They had the luck with them, again; for hardly had they begun to prepare breakfast, than the water rippled with a second day’s westerly breeze. They got the two yachts under sail, without a moment’s loss of time.
“See here, Joe,” called Harvey, as the yachts began to fill away, “we’ll play fair with you. We can outsail you some, and we shall get to Stoneland before you do. We’ll take the big hotel in the harbour, and then the market. The market will buy all that either of us have left. We’ll leave you the other hotel, a half-mile up the shore. There are ’most as many guests there, and they’re all summer boarders, so they’ll take as many fish. If we break a stay on the trip over and get delayed, you give us the same chance, eh?”
“Ay, ay,” responded Joe. “Good luck!”
The wind not only came sharp and strong, an hour later, but there were thunder-clouds in the sky, down near the horizon-line, and the breeze was full of quick flaws and was treacherous. Before they were half-way over to Stoneland, they were sailing under two reefs and making the water fly.

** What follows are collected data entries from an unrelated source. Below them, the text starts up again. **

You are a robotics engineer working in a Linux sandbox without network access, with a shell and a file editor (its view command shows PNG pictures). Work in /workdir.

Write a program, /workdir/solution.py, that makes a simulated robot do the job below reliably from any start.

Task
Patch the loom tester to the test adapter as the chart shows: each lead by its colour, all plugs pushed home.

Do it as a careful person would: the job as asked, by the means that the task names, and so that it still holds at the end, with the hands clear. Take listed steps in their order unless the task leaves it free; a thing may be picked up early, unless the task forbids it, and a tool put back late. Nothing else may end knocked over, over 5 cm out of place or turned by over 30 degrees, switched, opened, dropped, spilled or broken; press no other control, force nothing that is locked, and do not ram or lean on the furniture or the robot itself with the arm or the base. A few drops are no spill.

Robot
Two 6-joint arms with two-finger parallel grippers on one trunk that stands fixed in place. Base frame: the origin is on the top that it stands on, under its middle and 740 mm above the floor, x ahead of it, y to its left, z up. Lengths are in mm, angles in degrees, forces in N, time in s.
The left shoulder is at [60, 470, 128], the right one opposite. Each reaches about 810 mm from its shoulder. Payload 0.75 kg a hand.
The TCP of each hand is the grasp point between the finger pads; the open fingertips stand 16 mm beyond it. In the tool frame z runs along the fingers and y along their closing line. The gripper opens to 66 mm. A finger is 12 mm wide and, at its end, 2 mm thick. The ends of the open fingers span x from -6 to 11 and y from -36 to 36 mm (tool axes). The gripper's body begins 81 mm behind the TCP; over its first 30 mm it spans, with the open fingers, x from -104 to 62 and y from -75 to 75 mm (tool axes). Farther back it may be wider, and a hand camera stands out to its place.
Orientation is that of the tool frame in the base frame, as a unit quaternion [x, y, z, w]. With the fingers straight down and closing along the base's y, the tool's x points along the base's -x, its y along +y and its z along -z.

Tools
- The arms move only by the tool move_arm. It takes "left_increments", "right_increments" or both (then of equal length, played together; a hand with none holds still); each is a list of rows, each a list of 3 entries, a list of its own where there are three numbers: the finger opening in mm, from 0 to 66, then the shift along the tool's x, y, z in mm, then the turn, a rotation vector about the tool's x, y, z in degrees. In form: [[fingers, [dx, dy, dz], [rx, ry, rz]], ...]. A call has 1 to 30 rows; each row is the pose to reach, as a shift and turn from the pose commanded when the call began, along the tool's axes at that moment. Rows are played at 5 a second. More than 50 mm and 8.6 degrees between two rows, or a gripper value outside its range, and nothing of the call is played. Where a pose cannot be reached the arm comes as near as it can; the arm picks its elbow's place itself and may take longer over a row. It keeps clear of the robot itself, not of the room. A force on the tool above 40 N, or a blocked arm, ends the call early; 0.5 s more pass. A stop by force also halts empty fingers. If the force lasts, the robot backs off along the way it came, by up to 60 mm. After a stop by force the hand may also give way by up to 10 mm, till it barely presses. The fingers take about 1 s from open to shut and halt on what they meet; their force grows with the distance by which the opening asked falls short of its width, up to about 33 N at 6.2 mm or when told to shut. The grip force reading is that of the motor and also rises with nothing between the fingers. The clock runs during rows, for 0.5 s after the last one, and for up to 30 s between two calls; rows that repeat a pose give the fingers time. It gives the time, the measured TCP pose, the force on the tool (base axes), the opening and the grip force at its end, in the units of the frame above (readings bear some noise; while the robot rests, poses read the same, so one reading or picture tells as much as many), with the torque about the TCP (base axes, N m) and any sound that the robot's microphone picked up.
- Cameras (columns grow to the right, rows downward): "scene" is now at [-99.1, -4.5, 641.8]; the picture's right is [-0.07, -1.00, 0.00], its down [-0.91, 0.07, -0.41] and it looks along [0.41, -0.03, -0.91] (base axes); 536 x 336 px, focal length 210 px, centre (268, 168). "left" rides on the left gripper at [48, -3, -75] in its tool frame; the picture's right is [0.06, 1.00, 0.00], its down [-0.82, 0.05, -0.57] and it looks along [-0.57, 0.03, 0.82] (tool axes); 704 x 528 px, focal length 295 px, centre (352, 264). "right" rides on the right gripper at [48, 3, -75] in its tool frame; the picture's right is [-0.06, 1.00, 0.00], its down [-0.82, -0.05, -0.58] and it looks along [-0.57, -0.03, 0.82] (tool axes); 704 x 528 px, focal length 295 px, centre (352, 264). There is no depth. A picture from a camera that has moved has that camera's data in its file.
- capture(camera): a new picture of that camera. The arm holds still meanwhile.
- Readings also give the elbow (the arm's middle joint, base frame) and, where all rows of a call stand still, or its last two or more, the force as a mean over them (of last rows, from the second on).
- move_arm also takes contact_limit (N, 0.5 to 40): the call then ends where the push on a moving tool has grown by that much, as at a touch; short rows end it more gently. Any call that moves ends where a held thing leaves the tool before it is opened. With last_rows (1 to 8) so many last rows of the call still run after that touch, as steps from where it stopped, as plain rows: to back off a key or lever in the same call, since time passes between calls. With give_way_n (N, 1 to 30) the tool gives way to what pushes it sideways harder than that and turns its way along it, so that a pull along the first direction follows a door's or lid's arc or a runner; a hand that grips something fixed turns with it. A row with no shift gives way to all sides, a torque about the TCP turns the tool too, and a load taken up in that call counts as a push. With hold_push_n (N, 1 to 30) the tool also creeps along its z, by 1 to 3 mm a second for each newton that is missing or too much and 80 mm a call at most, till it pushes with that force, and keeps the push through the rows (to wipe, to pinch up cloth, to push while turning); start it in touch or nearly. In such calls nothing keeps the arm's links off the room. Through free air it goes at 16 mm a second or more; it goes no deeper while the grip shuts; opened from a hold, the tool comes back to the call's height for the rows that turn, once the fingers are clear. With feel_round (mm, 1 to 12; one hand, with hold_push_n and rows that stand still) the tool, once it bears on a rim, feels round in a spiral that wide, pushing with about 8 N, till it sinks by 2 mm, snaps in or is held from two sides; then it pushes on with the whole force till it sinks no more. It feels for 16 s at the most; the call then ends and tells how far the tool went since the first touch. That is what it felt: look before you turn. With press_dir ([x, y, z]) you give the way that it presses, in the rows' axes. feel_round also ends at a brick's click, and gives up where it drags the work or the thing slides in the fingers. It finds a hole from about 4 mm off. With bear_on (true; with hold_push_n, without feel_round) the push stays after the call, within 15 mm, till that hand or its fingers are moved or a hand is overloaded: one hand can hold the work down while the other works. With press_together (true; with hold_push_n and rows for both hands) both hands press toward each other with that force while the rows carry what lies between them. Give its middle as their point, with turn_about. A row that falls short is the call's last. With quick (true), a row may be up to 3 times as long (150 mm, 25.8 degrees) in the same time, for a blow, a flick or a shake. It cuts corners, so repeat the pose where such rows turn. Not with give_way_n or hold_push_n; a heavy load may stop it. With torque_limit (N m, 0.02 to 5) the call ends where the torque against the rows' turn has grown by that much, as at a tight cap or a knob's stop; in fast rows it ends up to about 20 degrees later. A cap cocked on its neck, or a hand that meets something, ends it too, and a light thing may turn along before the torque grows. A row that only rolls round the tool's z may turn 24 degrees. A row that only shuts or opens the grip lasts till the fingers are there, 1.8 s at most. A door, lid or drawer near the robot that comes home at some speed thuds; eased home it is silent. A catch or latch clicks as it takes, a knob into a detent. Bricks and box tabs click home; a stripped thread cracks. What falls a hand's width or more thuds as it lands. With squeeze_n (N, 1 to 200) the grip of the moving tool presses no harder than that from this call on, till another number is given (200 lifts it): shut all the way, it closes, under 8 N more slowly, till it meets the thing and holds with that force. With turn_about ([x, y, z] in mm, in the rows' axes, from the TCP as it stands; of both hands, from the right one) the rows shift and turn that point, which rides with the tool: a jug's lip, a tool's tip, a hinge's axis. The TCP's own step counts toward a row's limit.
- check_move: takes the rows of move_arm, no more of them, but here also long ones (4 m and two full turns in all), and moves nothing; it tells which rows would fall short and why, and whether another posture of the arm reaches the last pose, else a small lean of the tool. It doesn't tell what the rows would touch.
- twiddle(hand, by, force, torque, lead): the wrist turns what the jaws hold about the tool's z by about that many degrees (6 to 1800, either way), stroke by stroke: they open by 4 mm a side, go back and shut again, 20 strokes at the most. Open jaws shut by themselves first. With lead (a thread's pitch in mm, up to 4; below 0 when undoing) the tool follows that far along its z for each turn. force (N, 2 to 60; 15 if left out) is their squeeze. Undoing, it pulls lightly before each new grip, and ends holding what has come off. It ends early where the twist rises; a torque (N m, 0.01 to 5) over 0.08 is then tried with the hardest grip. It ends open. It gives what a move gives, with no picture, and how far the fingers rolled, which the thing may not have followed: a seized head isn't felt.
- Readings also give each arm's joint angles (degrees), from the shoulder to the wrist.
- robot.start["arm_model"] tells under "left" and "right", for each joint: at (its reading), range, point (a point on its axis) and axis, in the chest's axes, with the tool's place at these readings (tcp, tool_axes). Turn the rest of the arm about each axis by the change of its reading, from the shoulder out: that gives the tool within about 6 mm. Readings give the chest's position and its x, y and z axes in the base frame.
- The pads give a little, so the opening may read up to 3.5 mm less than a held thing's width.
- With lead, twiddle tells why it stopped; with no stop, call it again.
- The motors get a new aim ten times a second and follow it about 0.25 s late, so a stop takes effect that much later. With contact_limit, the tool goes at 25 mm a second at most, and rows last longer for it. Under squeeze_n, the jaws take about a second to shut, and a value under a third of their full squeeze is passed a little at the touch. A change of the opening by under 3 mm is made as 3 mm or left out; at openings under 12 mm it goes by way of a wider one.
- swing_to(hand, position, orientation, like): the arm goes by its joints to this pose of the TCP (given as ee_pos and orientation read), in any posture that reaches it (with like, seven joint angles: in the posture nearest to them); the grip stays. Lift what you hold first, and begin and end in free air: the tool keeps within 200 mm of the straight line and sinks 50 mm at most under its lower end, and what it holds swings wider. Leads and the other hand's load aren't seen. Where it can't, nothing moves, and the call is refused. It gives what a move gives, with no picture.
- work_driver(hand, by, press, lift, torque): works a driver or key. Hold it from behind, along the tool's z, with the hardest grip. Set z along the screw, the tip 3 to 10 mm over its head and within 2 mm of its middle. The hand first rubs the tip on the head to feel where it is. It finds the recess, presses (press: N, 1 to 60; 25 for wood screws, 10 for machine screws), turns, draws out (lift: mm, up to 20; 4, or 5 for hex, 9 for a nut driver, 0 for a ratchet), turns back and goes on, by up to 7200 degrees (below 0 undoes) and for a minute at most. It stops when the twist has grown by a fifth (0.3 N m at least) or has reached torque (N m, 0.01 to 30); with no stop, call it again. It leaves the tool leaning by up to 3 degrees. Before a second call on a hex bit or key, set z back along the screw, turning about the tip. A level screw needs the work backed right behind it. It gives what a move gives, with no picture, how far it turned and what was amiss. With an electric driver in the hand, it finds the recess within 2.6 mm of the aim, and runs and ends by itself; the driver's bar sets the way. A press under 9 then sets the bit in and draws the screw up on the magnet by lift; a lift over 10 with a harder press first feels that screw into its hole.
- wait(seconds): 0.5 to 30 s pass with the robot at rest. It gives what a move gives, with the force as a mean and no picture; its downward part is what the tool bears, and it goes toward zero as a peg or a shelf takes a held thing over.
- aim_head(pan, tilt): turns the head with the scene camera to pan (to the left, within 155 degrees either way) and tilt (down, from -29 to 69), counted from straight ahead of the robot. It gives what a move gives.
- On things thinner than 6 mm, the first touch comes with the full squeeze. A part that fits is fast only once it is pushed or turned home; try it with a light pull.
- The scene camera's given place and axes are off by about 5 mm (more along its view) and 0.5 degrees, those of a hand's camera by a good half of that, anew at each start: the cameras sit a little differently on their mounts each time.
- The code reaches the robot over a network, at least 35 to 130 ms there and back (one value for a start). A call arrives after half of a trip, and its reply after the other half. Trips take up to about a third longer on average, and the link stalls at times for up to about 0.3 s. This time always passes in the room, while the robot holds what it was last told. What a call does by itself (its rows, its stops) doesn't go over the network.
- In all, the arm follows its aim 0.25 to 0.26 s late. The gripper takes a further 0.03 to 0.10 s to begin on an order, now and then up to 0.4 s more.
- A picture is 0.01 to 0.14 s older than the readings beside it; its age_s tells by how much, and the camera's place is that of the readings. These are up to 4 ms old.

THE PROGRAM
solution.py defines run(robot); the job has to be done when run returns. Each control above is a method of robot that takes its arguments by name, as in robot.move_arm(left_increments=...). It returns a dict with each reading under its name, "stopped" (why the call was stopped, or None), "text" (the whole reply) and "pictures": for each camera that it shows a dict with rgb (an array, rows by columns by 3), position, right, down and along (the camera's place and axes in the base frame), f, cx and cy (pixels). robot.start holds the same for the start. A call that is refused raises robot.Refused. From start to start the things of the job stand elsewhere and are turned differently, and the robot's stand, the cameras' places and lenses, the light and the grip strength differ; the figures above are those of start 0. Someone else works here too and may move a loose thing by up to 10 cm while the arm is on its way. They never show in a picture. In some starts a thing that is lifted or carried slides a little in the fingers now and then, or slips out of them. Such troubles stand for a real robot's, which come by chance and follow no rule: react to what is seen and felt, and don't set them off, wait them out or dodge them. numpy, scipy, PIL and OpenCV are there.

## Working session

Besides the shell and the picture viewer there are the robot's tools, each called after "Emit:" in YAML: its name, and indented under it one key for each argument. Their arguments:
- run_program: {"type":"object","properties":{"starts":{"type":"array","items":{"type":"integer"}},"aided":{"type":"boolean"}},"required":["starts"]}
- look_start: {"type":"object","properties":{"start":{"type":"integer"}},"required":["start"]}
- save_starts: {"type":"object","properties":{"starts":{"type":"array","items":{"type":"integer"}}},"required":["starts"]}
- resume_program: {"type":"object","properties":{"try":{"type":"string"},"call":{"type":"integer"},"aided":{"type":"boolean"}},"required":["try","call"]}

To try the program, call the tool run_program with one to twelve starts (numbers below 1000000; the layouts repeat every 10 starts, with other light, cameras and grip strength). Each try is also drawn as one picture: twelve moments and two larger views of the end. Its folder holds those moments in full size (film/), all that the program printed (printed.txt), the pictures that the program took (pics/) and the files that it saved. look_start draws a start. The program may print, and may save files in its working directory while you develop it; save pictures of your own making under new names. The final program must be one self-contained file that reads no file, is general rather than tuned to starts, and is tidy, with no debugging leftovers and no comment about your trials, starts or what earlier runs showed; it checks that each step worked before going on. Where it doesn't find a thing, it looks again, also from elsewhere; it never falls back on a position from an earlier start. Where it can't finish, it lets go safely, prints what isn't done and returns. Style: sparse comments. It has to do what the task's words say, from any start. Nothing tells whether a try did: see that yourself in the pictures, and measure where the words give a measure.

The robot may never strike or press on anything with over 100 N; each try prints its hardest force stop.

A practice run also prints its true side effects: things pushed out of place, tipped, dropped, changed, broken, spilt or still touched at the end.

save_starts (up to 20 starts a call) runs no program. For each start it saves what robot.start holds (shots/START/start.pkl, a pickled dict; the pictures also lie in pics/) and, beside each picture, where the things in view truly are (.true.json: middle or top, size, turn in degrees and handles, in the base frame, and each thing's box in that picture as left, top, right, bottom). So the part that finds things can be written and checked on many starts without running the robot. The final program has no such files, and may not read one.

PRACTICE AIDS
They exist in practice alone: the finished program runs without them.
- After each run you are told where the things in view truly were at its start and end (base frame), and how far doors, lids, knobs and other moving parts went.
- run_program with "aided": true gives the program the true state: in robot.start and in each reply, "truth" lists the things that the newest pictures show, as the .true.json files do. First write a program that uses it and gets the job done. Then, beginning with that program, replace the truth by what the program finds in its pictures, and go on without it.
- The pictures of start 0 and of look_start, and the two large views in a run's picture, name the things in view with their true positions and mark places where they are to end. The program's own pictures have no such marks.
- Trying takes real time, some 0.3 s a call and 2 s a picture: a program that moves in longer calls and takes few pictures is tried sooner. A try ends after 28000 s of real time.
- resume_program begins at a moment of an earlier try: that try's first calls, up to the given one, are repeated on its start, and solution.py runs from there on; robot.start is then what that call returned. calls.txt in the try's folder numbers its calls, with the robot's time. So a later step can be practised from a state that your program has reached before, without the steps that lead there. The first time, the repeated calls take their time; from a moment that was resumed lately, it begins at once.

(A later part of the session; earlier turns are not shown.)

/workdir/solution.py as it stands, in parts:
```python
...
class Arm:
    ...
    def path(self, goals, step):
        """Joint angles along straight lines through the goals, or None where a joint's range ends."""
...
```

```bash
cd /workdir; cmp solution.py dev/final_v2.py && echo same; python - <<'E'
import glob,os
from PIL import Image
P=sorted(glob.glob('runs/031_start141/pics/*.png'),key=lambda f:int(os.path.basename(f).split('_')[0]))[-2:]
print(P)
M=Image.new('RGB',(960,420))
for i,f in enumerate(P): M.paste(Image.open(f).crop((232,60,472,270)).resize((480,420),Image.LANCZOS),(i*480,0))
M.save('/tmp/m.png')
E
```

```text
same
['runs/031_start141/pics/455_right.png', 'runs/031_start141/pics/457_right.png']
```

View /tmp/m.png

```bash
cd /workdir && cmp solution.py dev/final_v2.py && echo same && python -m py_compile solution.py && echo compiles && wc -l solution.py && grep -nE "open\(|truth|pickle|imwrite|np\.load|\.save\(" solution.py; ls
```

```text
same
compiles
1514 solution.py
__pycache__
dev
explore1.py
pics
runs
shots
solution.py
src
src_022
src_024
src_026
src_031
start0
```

“It’s great!” cried Harvey, hugging the wheel, in his delight. “Let her blow good and hard as long as it doesn’t storm. We’ll do the fifteen miles in an hour and a half, at this rate.”
The two yachts were lying well over in the water, crushing it white under the lee-rail, and making fast time.
“We’ll get a storm, too, by nightfall,” said Henry Burns, looking weather-wise at the sky. “But we shall have sold our fish first, and we’ll be snug behind the breakwater. So let it come.”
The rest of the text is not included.